The deviceLocation is an Apple specific property that describes the bus 
topology to which the device is connected.  The most significant byte contains 
the bus number; a unique value given to a host controller and also used when 
generating the interface numbers.  The following nibbles correspond to the port 
number(s) through which the device is connected.  For example:

FaceTime HD Camera (Built-in)@1a110000  <class IOUSBHostDevice, id 0x10000f263, 
registered, matched, active, busy 0 (9 ms), retain 24>
The bus number is 0x1a and the camera is connected to port 1 of the hub that is 
connected to root port 1 on the host controller.

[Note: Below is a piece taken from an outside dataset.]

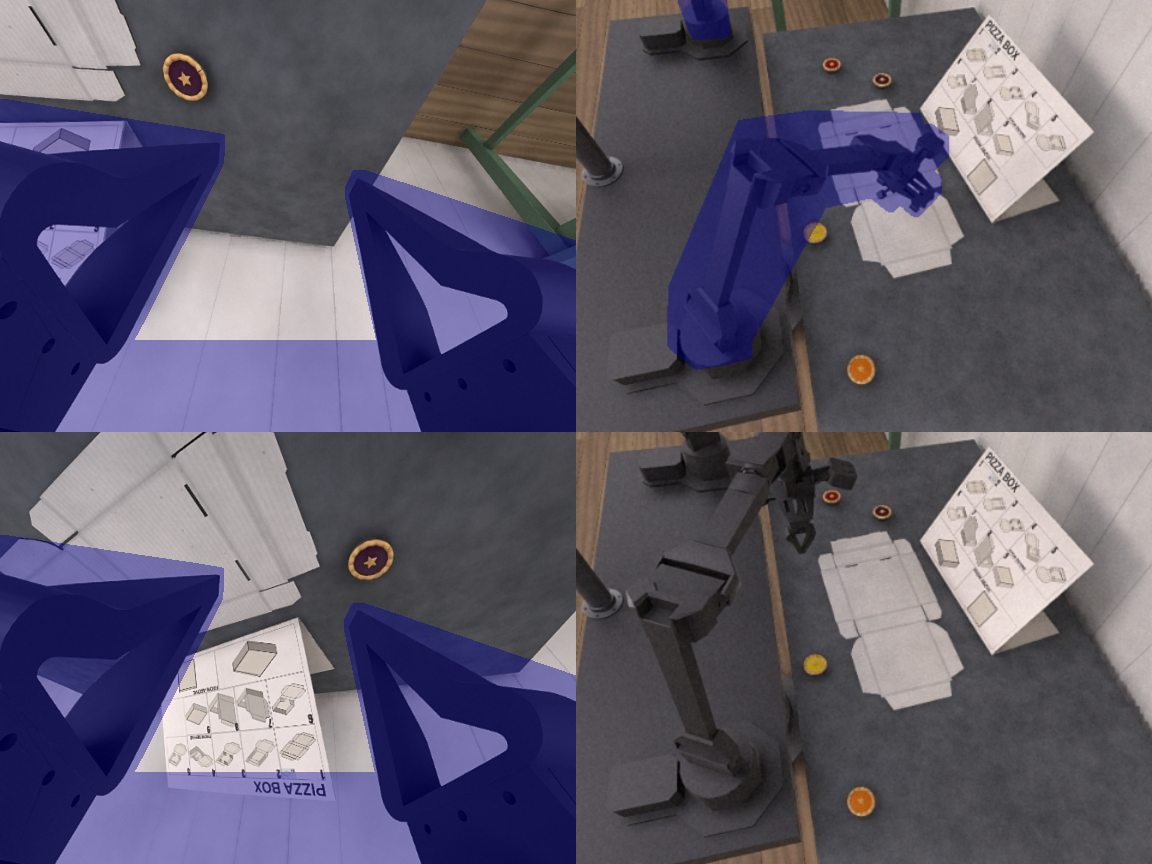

The ioFrameCount field, though not currently supported, is intended to be used 
for isochronous endpoints as their I/O model is slightly different in that you 
pass down a vector describing I/O for multiple USB frames.  On completion you 
would receive the header followed by and ioFrameCount array of isochronous 
header followed by the packet data.  The isochronous header is currently 
defined as follows:
struct
{
    // Control information
    uint32_t frameHeaderLength;
    
    // Frame information
    uint32_t frameLength;
    uint64_t frameNumber;
    uint64_t ioTimestamp;
} __attribute__((packed, aligned (sizeof(uint32_t))));

—scott


> On Dec 10, 2016, at 7:00 PM, Guy Harris <g...@alum.mit.edu> wrote:
> 
> On Dec 9, 2016, at 1:37 PM, Scott Deandrea <sdeand...@apple.com> wrote:
> 
>>   uint32_t deviceLocation;    // locationID of the device
> 
> So is a locationID something defined by a USB specification, by Apple in a 
> fashion specific to Darwin, or something else?  What is the format of a 
> locationID?
> 
>>   uint32_t ioFrameCount;      // number of isoch frames following
> 
> So would that value affect the interpretation of the payload and, if so, how?